Jordan curve theorem

The Jordan curve theorem is a result in the mathematical branch of topology.

Statement

Each closed Jordan curve in the Euclidean plane decomposed into two disjoint these areas, their common border is the Jordan curve and whose union is the whole plane with the Jordan curve. Exactly one of the two areas is limited.

History

This sentence seems so obvious that generations of mathematicians have used it without explicitly formulate it, let alone to prove it. The evidence is, however, extremely difficult and time-consuming. A first - yet incorrect - proof attempt was published in 1887 by Camille Jordan in the third volume of his work Cours d'analyze de l' Ecole Polytechnique. The first correct proof of the Jordan curve theorem was provided in 1905 by Oswald Veblen. The Jordan curve theorem is now about in geographic information systems application in the point -in- polygon test by Jordan.

Generalization

Jordan - Brouwer separation theorem

The Jordan curve theorem was generalized by Luitzen Brouwer to the so-called Jordan - Brouwer separation theorem. This theorem states that the complement of a compact -dimensional submanifold of exactly two connected components has.
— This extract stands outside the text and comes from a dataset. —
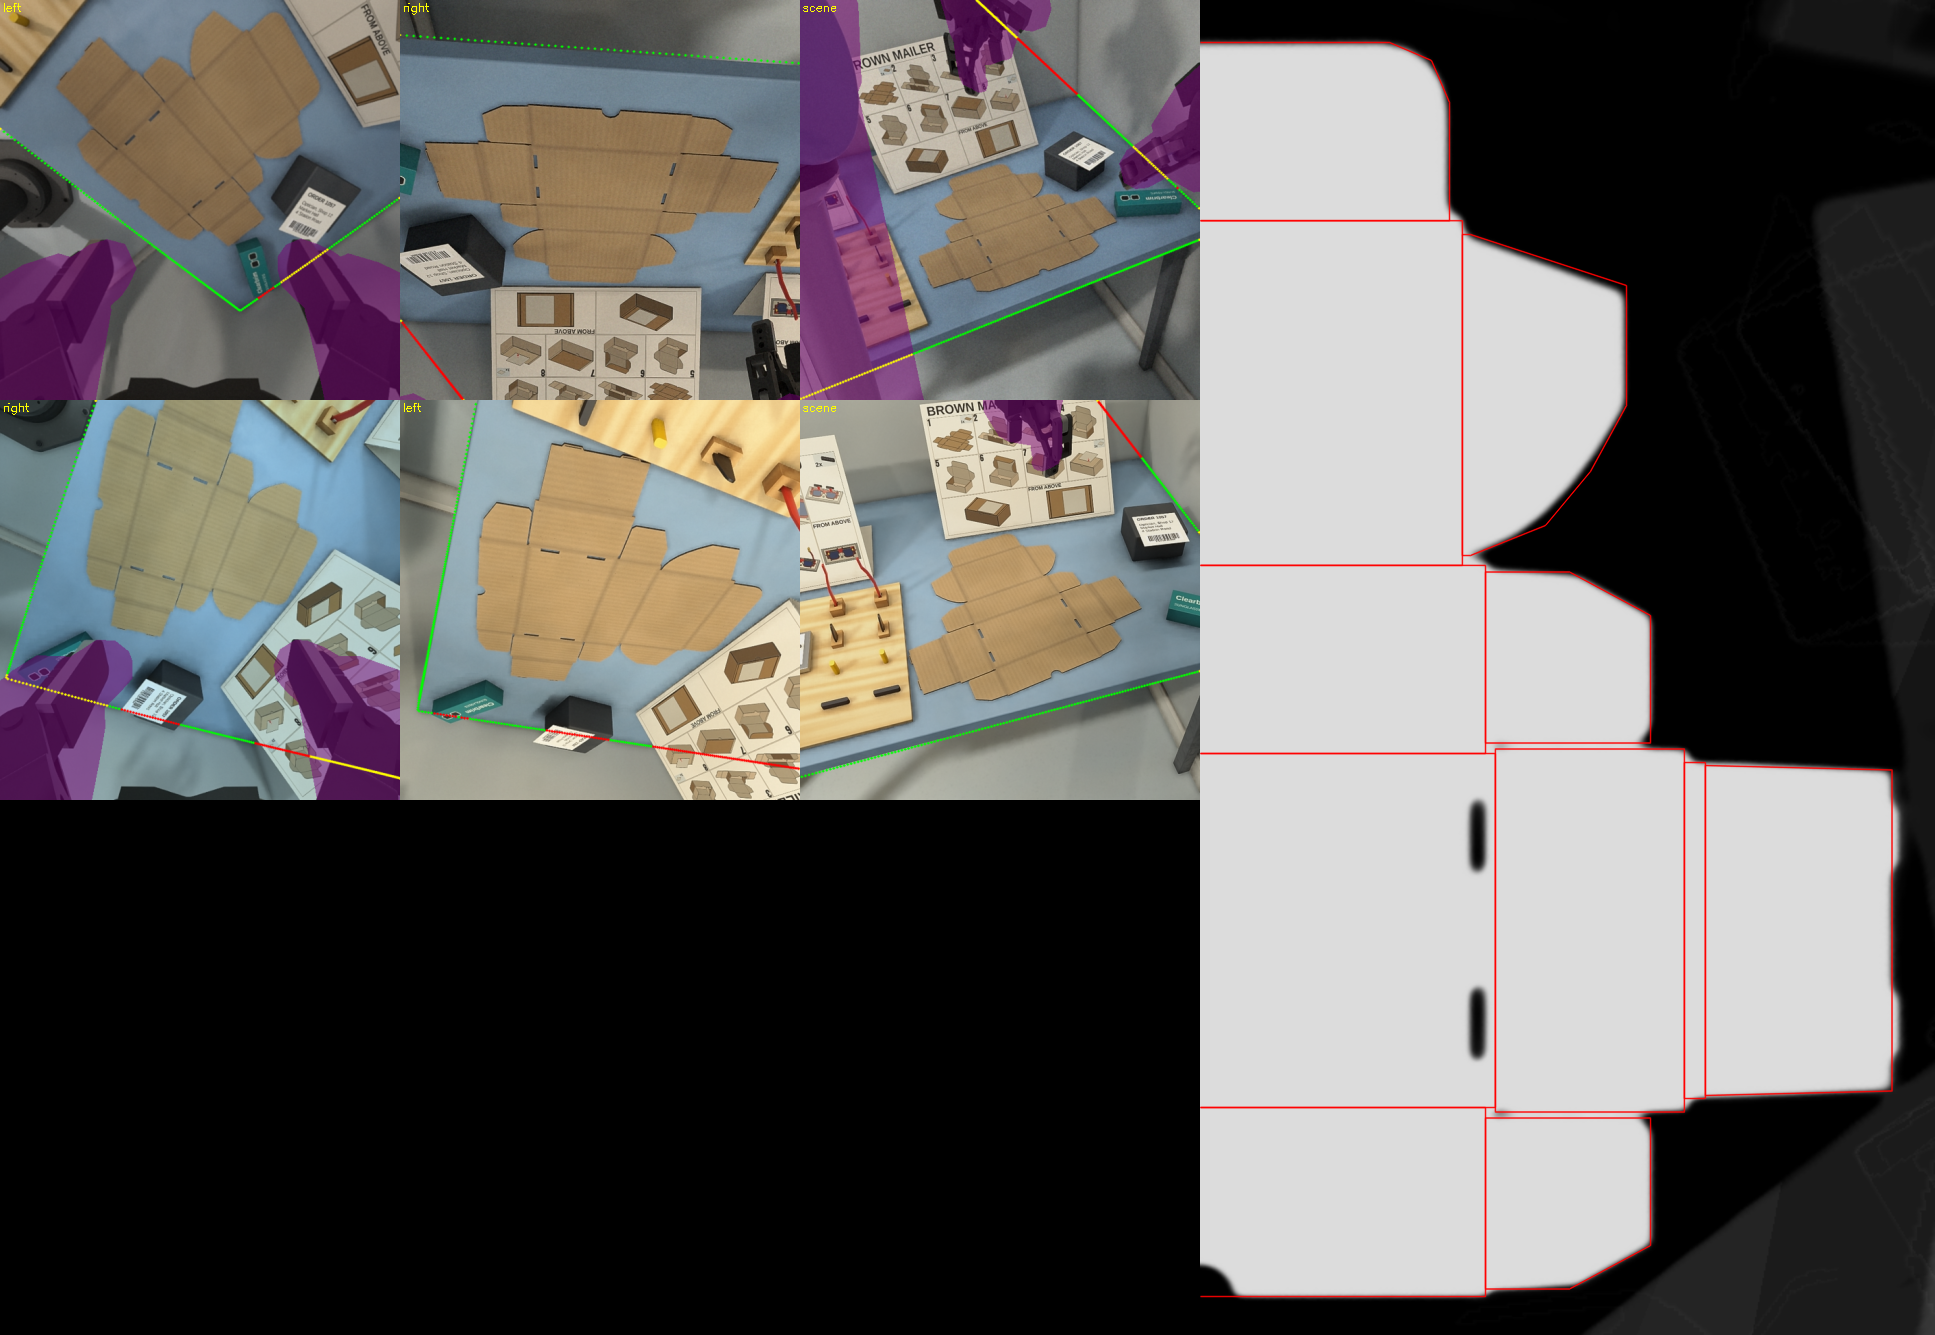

One of the two has the property that its conclusion is a compact manifold with boundary whose boundary is precisely the mentioned submanifold. The proof of this theorem is usually done with the mapping degree or with the help of algebraic topology.

Set of Schoenflies

Another generalization is the set of Schoenflies, after each homeomorphism between the unit circle and a Jordan curve in the plane can be continued to the whole plane. Here, the generalization does not apply to higher dimensions.